The newly calculated DELTA-STATEMENT is then used in the routine in 
accordance with FIG. 3, especially as stated in block 33. This adaptively 
corrected DELTA-STATEMENT is used for the start of the system timer in a 
new issue. Thus, the time delay, after which the second transport means 11 
for transporting the statement to the gate, is thus monitored 
continuously. 
By continuously monitoring, and if necessary recalculating, the value for 
DELTA-STATEMENT. as well as using it as default value in the beginning of 
a restart of the very same machine, an optimum moment in time is provided 
and safeguarded for the bringing together of statement 8 and cash 7. 
As already described especially in connection with FIGS. 3 and 4, the above 
shown sequence is preferably always repeated when cash 7 and statement 8 
are issued combined to the consumer. 
In a practically used operating system the internal clock has 50 ms steps 
to increment the system clock. This time interval of 50 ms is called a 
time slice. 
Thus the above mentioned variables mean the following: 
DELTA-STATEMENT is the number of time slices the statement issue is started 
after the Start-Issue-Cash. This variable is stored in a non-volatile 
memory. 
CASH-OUT-TIME is the time when the cash stops at the gate in its final end 
position. 
STATEMENT-OUT-TIME is the time when the statement stops at the gate in its 
final end position. 
DELIVERY-OFFSET is the time between when the cash 7 and the statement 8 
stop and when the optimum meeting point is reached. This variable depends 
on the statement length's. In a practical example for the statement 
length's there are provided 101 mm and 106 mm. In this case the same value 
of 2 time slices is used since the difference in length's is only 5 mm. 

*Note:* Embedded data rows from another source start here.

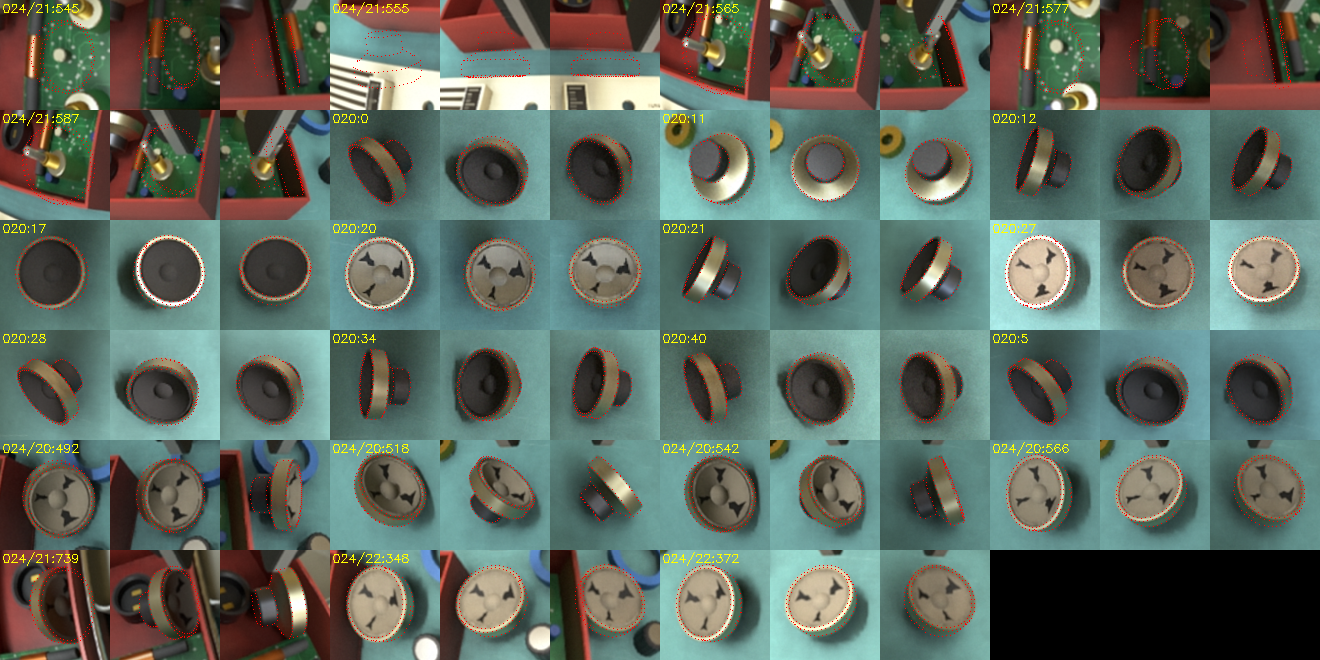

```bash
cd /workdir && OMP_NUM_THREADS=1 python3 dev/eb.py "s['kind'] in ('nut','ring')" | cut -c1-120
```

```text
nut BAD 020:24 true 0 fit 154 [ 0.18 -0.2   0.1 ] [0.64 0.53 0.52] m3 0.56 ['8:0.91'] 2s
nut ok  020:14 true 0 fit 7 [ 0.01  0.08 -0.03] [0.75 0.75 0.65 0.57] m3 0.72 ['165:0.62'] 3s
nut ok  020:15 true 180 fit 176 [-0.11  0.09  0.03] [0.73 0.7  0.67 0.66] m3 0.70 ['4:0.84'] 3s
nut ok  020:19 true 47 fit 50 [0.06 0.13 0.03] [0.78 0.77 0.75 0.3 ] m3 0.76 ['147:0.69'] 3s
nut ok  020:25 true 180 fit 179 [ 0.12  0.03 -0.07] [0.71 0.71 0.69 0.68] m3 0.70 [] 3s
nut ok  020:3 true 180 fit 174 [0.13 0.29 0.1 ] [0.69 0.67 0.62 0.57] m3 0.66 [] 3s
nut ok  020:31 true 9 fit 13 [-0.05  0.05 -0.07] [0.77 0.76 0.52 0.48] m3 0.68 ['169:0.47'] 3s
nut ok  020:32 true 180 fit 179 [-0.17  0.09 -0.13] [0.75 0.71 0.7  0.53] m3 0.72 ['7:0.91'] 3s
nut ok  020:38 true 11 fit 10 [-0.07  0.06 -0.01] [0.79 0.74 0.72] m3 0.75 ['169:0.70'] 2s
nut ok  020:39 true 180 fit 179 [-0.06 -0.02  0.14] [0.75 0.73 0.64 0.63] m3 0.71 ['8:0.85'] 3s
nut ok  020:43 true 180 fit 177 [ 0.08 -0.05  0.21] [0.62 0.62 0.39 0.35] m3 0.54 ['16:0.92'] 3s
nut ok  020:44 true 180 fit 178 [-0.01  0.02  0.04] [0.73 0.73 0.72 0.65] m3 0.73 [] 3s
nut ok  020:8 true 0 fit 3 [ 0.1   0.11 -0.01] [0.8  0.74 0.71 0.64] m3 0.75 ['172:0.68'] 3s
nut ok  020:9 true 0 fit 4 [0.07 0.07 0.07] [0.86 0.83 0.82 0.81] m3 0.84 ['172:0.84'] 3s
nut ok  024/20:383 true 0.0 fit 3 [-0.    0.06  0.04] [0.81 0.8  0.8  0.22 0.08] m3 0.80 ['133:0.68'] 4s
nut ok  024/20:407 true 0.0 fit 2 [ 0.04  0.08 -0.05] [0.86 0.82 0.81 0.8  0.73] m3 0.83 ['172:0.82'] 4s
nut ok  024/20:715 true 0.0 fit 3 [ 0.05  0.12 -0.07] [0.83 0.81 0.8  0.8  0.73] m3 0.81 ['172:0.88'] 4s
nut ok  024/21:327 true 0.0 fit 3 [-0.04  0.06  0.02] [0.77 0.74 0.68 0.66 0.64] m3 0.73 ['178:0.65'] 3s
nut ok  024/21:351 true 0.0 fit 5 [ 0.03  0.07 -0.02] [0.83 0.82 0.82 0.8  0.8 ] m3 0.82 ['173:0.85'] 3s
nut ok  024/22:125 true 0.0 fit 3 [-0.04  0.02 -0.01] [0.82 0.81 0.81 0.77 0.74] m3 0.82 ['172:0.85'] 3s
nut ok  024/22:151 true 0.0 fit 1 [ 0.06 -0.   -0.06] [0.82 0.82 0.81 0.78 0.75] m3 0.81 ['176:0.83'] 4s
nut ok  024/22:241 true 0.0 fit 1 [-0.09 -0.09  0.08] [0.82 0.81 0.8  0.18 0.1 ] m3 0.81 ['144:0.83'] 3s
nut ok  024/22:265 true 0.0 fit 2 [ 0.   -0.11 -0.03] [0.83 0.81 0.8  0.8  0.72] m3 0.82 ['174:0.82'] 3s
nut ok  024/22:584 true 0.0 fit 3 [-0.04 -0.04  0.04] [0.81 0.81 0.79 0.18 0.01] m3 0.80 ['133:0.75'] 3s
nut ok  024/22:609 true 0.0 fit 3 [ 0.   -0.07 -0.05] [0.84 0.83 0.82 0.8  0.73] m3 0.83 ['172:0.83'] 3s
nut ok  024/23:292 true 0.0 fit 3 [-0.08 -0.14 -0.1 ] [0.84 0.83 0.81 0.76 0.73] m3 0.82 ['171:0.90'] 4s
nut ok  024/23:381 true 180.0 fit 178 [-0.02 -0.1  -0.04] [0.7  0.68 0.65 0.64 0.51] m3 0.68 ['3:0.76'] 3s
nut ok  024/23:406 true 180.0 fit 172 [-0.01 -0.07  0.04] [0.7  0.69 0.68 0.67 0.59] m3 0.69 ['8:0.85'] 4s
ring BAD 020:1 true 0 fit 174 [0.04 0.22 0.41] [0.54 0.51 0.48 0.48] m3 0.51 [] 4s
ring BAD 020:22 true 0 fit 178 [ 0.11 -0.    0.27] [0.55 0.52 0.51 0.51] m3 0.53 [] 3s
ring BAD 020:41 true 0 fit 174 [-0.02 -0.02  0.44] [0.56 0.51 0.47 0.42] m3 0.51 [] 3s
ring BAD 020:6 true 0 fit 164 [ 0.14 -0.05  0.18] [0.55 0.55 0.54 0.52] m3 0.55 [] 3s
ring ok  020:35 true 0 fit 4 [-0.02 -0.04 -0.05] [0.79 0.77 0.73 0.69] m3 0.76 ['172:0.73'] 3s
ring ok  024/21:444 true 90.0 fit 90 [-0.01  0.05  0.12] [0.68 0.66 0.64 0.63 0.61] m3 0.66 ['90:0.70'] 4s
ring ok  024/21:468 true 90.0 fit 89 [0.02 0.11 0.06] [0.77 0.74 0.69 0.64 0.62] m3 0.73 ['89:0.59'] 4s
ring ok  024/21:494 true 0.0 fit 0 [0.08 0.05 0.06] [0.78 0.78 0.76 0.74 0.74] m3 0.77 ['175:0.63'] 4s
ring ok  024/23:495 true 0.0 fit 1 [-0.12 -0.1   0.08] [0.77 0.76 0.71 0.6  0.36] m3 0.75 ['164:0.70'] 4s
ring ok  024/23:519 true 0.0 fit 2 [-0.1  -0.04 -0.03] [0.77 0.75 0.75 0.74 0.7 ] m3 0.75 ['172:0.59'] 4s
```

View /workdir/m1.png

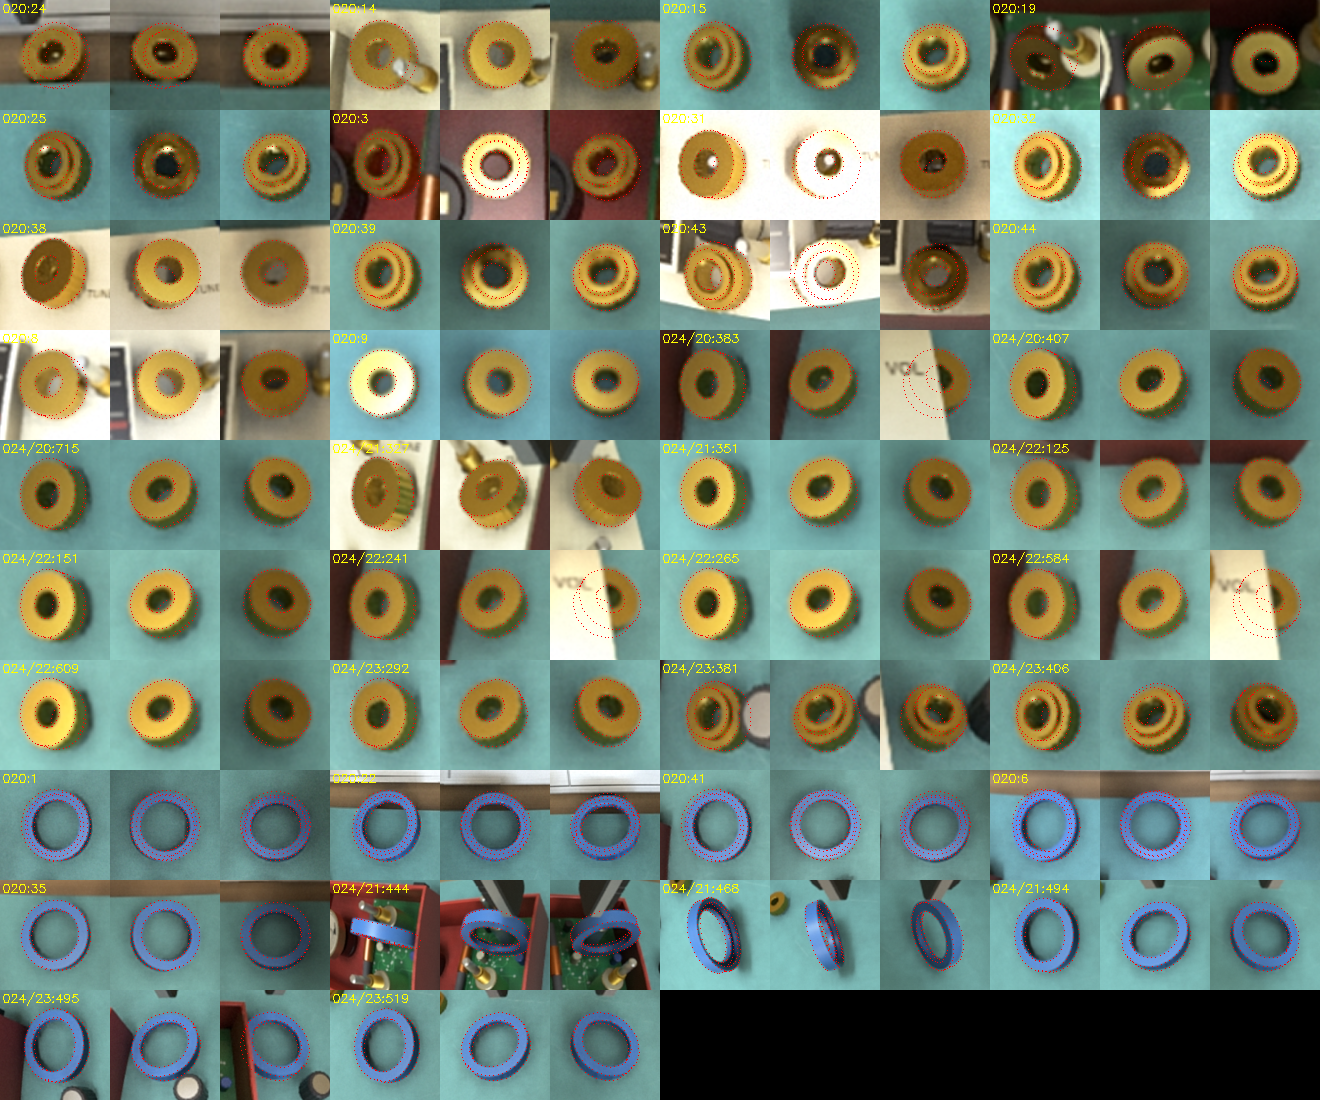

INITIAL-DELTA-STATEMENT is a fixed value, that is used in the beginning for 
the very first cash and statement issuing operation. It is stored and can 
be replaced later on by the newly calculated DELTA-STATEMENT value. 
As shown by the flowcharts, an implementation of the method in accordance 
with the present invention can be done by microcode. This has the 
advantage of great flexibility so that for example in both machines IBM 
4731 and IBM 4732 which have different front drives (first transport means 
10) the same code can be used. The only point is that the value for the 
DELTA-STATEMENT is different so that the start point for starting the 
statement transport 11 differs. 
The method in accordance with the present invention and also the described 
personal banking machine including such an adaptive control provides many 
advantages. Specific machine parameters do not have to be determined in 
the beginning by measuring for each different machine, such as path length 
of bank notes and velocity of bank notes. Furthermore tolerances in 
production are considered by the adaptive control and thus an exact 
mechanical adjustment is not necessary. Also changes in wear and friction 
caused by aging are considered and thus no readjustment or changing of 
parts is necessary. A further big advantage is that for the drive of the 
different transport means cost reducing uncontrolled motors can be used. 
It will also be apparent to those skilled in the art of control mechanisms 
for banking machines that various changes can be made in the format and 
content of the transport control mechanism herein described without 
departing from the spirit and scope of the invention.